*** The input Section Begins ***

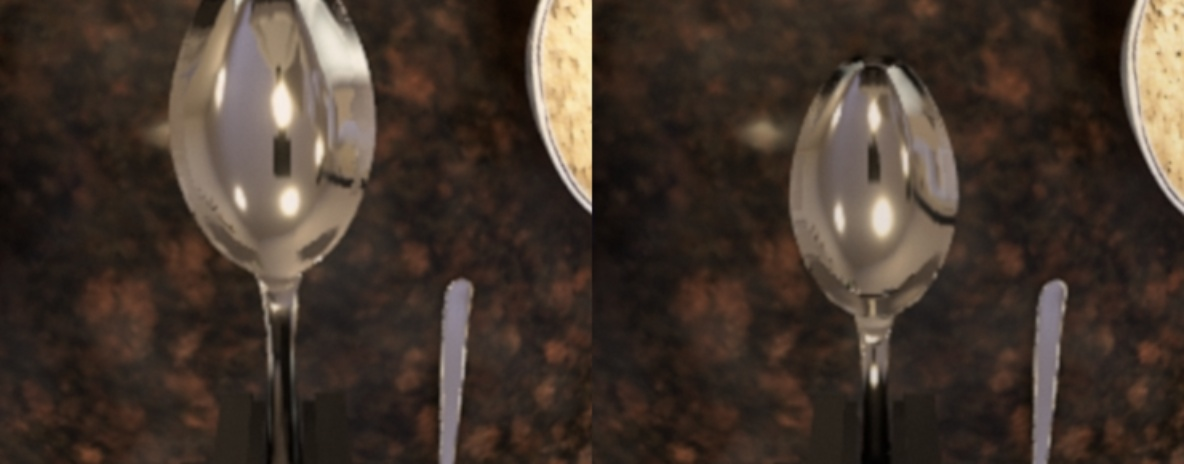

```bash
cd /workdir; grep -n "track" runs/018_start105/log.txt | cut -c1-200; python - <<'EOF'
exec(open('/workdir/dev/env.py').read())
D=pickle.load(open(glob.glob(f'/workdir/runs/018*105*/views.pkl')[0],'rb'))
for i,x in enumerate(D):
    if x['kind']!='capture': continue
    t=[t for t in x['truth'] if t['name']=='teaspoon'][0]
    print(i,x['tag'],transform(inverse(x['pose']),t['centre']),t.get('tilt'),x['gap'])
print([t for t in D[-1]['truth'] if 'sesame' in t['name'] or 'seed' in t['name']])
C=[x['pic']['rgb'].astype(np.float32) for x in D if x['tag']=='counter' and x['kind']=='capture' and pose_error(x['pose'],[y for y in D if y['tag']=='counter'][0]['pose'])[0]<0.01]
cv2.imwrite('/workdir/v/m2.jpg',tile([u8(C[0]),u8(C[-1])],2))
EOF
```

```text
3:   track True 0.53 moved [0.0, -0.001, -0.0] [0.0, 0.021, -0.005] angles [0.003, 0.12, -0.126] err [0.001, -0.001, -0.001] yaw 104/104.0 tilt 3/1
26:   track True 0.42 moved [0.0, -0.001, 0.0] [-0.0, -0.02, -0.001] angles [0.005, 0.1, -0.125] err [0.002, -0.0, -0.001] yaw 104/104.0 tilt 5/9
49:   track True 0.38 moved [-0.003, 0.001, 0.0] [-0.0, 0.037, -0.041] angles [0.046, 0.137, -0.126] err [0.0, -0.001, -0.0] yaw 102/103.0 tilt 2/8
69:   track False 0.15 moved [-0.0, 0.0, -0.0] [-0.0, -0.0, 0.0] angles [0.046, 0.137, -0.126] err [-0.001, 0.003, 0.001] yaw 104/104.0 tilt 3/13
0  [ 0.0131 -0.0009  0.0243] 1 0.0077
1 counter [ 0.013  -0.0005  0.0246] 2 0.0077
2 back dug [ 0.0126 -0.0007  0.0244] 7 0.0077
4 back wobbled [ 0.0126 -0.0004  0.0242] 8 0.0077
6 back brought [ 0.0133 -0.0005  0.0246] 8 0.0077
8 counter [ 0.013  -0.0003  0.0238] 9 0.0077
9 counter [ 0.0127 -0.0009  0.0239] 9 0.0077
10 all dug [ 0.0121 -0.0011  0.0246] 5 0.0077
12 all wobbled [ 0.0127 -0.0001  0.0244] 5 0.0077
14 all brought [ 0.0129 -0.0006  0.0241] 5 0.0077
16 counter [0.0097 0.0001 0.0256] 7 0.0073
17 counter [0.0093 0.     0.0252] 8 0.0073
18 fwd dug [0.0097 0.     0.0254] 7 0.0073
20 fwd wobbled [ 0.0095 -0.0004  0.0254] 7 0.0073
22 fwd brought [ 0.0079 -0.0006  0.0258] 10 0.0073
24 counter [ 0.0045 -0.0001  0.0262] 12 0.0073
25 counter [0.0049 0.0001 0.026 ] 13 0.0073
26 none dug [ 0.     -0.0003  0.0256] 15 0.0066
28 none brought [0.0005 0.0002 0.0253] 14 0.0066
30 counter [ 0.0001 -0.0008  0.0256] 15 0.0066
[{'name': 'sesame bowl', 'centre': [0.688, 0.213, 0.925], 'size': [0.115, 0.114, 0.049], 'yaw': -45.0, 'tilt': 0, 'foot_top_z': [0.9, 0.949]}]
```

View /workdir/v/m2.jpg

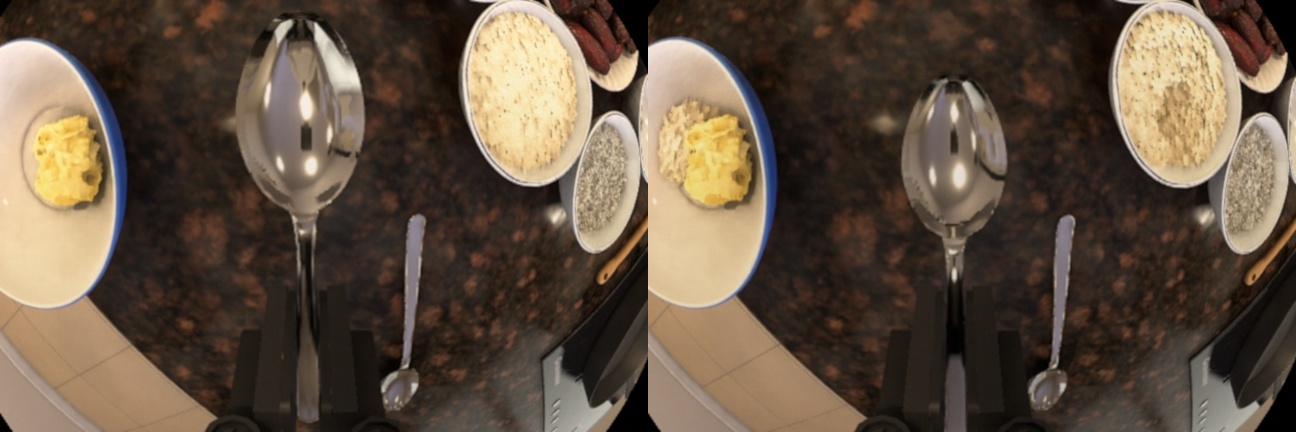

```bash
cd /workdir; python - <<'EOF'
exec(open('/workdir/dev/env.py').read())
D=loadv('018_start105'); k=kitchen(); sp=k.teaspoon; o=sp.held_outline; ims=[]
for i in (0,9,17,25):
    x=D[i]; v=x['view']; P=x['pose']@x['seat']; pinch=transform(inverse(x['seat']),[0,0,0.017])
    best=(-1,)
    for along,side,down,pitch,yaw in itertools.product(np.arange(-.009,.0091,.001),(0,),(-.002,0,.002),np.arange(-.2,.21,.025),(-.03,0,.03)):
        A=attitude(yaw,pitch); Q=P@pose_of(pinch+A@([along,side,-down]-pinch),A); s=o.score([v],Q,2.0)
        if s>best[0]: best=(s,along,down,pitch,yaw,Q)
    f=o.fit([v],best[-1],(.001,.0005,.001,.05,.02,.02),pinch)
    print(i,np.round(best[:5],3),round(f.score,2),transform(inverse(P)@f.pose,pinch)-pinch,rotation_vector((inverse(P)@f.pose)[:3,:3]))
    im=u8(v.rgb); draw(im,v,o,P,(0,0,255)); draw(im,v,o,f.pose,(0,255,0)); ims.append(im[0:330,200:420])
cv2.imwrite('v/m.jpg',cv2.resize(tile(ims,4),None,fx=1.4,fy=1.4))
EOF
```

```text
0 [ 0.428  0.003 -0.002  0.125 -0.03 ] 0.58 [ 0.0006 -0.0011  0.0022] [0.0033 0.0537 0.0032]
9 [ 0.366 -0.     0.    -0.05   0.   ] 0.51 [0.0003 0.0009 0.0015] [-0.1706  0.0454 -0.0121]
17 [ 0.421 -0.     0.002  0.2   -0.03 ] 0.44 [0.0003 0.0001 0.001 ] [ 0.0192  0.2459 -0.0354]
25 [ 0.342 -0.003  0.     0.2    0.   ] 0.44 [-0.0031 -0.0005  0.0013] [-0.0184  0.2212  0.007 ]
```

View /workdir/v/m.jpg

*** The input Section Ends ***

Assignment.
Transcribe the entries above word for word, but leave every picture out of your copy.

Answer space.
```bash
cd /workdir; grep -n "track" runs/018_start105/log.txt | cut -c1-200; python - <<'EOF'
exec(open('/workdir/dev/env.py').read())
D=pickle.load(open(glob.glob(f'/workdir/runs/018*105*/views.pkl')[0],'rb'))
for i,x in enumerate(D):
    if x['kind']!='capture': continue
    t=[t for t in x['truth'] if t['name']=='teaspoon'][0]
    print(i,x['tag'],transform(inverse(x['pose']),t['centre']),t.get('tilt'),x['gap'])
print([t for t in D[-1]['truth'] if 'sesame' in t['name'] or 'seed' in t['name']])
C=[x['pic']['rgb'].astype(np.float32) for x in D if x['tag']=='counter' and x['kind']=='capture' and pose_error(x['pose'],[y for y in D if y['tag']=='counter'][0]['pose'])[0]<0.01]
cv2.imwrite('/workdir/v/m2.jpg',tile([u8(C[0]),u8(C[-1])],2))
EOF
```

```text
3:   track True 0.53 moved [0.0, -0.001, -0.0] [0.0, 0.021, -0.005] angles [0.003, 0.12, -0.126] err [0.001, -0.001, -0.001] yaw 104/104.0 tilt 3/1
26:   track True 0.42 moved [0.0, -0.001, 0.0] [-0.0, -0.02, -0.001] angles [0.005, 0.1, -0.125] err [0.002, -0.0, -0.001] yaw 104/104.0 tilt 5/9
49:   track True 0.38 moved [-0.003, 0.001, 0.0] [-0.0, 0.037, -0.041] angles [0.046, 0.137, -0.126] err [0.0, -0.001, -0.0] yaw 102/103.0 tilt 2/8
69:   track False 0.15 moved [-0.0, 0.0, -0.0] [-0.0, -0.0, 0.0] angles [0.046, 0.137, -0.126] err [-0.001, 0.003, 0.001] yaw 104/104.0 tilt 3/13
0  [ 0.0131 -0.0009  0.0243] 1 0.0077
1 counter [ 0.013  -0.0005  0.0246] 2 0.0077
2 back dug [ 0.0126 -0.0007  0.0244] 7 0.0077
4 back wobbled [ 0.0126 -0.0004  0.0242] 8 0.0077
6 back brought [ 0.0133 -0.0005  0.0246] 8 0.0077
8 counter [ 0.013  -0.0003  0.0238] 9 0.0077
9 counter [ 0.0127 -0.0009  0.0239] 9 0.0077
10 all dug [ 0.0121 -0.0011  0.0246] 5 0.0077
12 all wobbled [ 0.0127 -0.0001  0.0244] 5 0.0077
14 all brought [ 0.0129 -0.0006  0.0241] 5 0.0077
16 counter [0.0097 0.0001 0.0256] 7 0.0073
17 counter [0.0093 0.     0.0252] 8 0.0073
18 fwd dug [0.0097 0.     0.0254] 7 0.0073
20 fwd wobbled [ 0.0095 -0.0004  0.0254] 7 0.0073
22 fwd brought [ 0.0079 -0.0006  0.0258] 10 0.0073
24 counter [ 0.0045 -0.0001  0.0262] 12 0.0073
25 counter [0.0049 0.0001 0.026 ] 13 0.0073
26 none dug [ 0.     -0.0003  0.0256] 15 0.0066
28 none brought [0.0005 0.0002 0.0253] 14 0.0066
30 counter [ 0.0001 -0.0008  0.0256] 15 0.0066
[{'name': 'sesame bowl', 'centre': [0.688, 0.213, 0.925], 'size': [0.115, 0.114, 0.049], 'yaw': -45.0, 'tilt': 0, 'foot_top_z': [0.9, 0.949]}]
```

View /workdir/v/m2.jpg


```bash
cd /workdir; python - <<'EOF'
exec(open('/workdir/dev/env.py').read())
D=loadv('018_start105'); k=kitchen(); sp=k.teaspoon; o=sp.held_outline; ims=[]
for i in (0,9,17,25):
    x=D[i]; v=x['view']; P=x['pose']@x['seat']; pinch=transform(inverse(x['seat']),[0,0,0.017])
    best=(-1,)
    for along,side,down,pitch,yaw in itertools.product(np.arange(-.009,.0091,.001),(0,),(-.002,0,.002),np.arange(-.2,.21,.025),(-.03,0,.03)):
        A=attitude(yaw,pitch); Q=P@pose_of(pinch+A@([along,side,-down]-pinch),A); s=o.score([v],Q,2.0)
        if s>best[0]: best=(s,along,down,pitch,yaw,Q)
    f=o.fit([v],best[-1],(.001,.0005,.001,.05,.02,.02),pinch)
    print(i,np.round(best[:5],3),round(f.score,2),transform(inverse(P)@f.pose,pinch)-pinch,rotation_vector((inverse(P)@f.pose)[:3,:3]))
    im=u8(v.rgb); draw(im,v,o,P,(0,0,255)); draw(im,v,o,f.pose,(0,255,0)); ims.append(im[0:330,200:420])
cv2.imwrite('v/m.jpg',cv2.resize(tile(ims,4),None,fx=1.4,fy=1.4))
EOF
```

```text
0 [ 0.428  0.003 -0.002  0.125 -0.03 ] 0.58 [ 0.0006 -0.0011  0.0022] [0.0033 0.0537 0.0032]
9 [ 0.366 -0.     0.    -0.05   0.   ] 0.51 [0.0003 0.0009 0.0015] [-0.1706  0.0454 -0.0121]
17 [ 0.421 -0.     0.002  0.2   -0.03 ] 0.44 [0.0003 0.0001 0.001 ] [ 0.0192  0.2459 -0.0354]
25 [ 0.342 -0.003  0.     0.2    0.   ] 0.44 [-0.0031 -0.0005  0.0013] [-0.0184  0.2212  0.007 ]
```

View /workdir/v/m.jpg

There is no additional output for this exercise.